Report to the Computer History Museum on the Information Technology Corporate Histories Project
SemiconductorSector
"Charlie Sporck who had been General Manager of the business left to form National. Charlie
hired me, he thinks he hired me. He made me an offer to be his Vice President of Marketing
Worldwide and I said I couldn't do that without telling the people at Fairchild first. And they
persuaded me that someday I would be the president of Fairchild, that there was no limit to where
I could go. They laid some more stock options on me and I made the mistake of staying. Turns
out it was the right thing to do as life worked out, but I didn't know it at the time. Any way Charlie
Sporck, basically thought I had made a terrible mistake and he found out that the reason I had
decided to stay was that, I had misspoken up until now. I wasn't yet the Worldwide Marketing
Director. I was a sales manager and I said I wanted to be the Worldwide Director. If I would have
joined Charlie I would have been, but I said I wasn't going to stay on and not be. Well there was a
problem because there was already a Worldwide Marketing Director at Fairchild named Don
Valentine, who was a good friend. But I said, you know, Don's there and I'm behind Don and I
don't want to wait. And Tom Bay said well how much time will you give me? And in my brash
youth I said, 'till Friday. And I think this was on a Monday. And on Friday Don was terminated and
I was made Worldwide Marketing Director. I was shocked. So there I was at, you know, 30 years
old, 31 years old, and wow, just had the world as my oyster.

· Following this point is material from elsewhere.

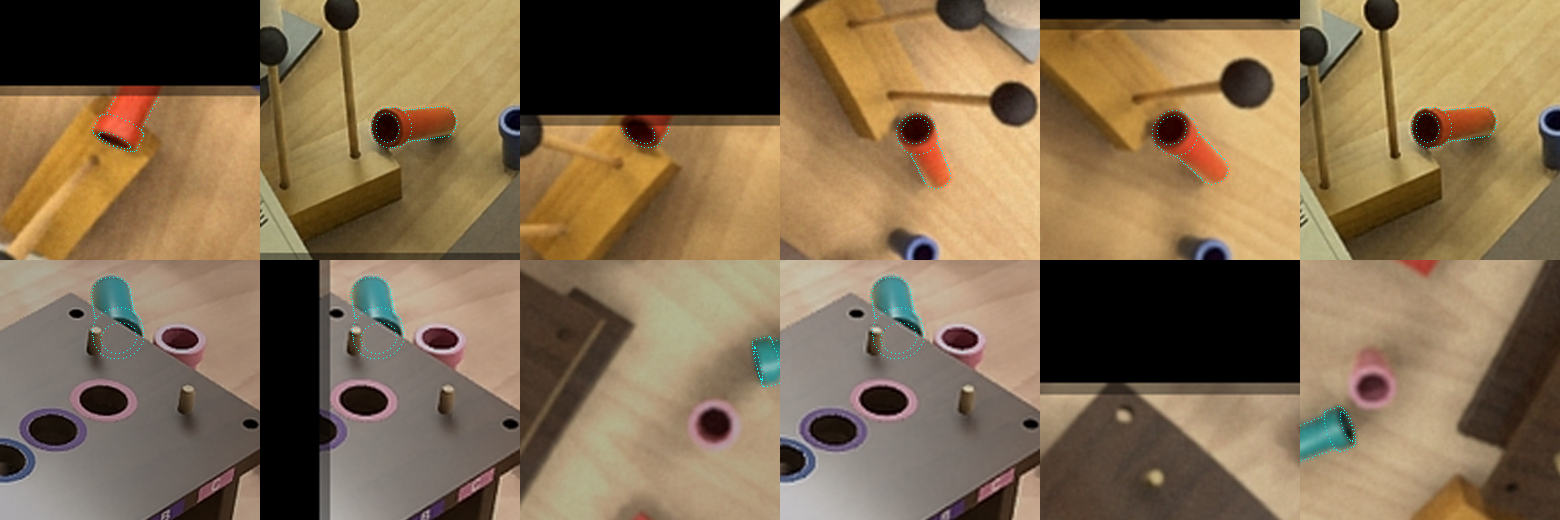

But as it turns out Fairchild had to change managements, you know, Charlie Sporck left, Tom Bay
was promoted, it didn't work out. They brought in a whole team of guys. Lester Hogan of Hogan's
Heroes. Very interesting time. C. Lester Hogan is a brilliant guy and he'd made Motorola quite a
success by automating the production of transistors, but of course transistors were old news. But
that's what made Motorola's success. So he came in and instead of taking advantage of the
wonderful innovations and technology that was in place at Fairchild, instead he seemed to want
to make them over in Motorola's image. And as I said, I was a brash young man and I couldn't
help but tell him why I thought a lot of things he was doing was wrong, but I guess I should take
the time to tell one story that cost me my job. We went to visit Digital Equipment Corporation, in
those days it was called DEC. Now it's just called Digital. Now its gone, it's part of Compaq; which
is now gone, part of HP. But the founder of Digital had a meeting set up with Les Hogan. And we
went to meet with him. And when we got there I had properly briefed Les Hogan on what we
should say about our proprietary family of Digital building blocks which were TTL building blocks
called MSI, Medium Scale Integration, the 9300. Ken Olson who was the founder of Digital
Equipment was quite a good Engineer and I thought he would be very responsive and receptive
to our pitch on why these were a superior way to assemble a computer. And why they were built
with a system in mind, as opposed to just being random collections of gates. Well, we talked and
Les said to Ken, so what do you want us to do? So Ken said, well you know I've got a problem,
Texas Instruments has their series 54 and there's a lot of sources of that and you're a sole source
on the series 9300. Sure would make my life easier if you'd just agree to build series 5474. And to
my amazement Les Hogan said if that's what you want, that's what we're going to do. Well, what
did that mean? It meant that all of our proprietary development, all of our invention, all of our
innovation, all of our competitive advantage was down the tubes and all we had now was the
opportunity to be an alternate source to TI who was already a giant manufacturer. So after the
meeting, we were outside and I was just really so upset. I'd worked so hard, my people had
worked so hard, all the engineering people had worked so hard to win that design and all we had
to do was to say series 74 is not competitive with our solution. I'm sorry, but this is the way to go
and I know he would have gone. I mean you could tell, he was just shocked that we agreed. So
Les Hogan said, what do you think? And I said I think you just wrecked the company. Wrong thing
to say to the president of a public company, especially when he has just recently taken over.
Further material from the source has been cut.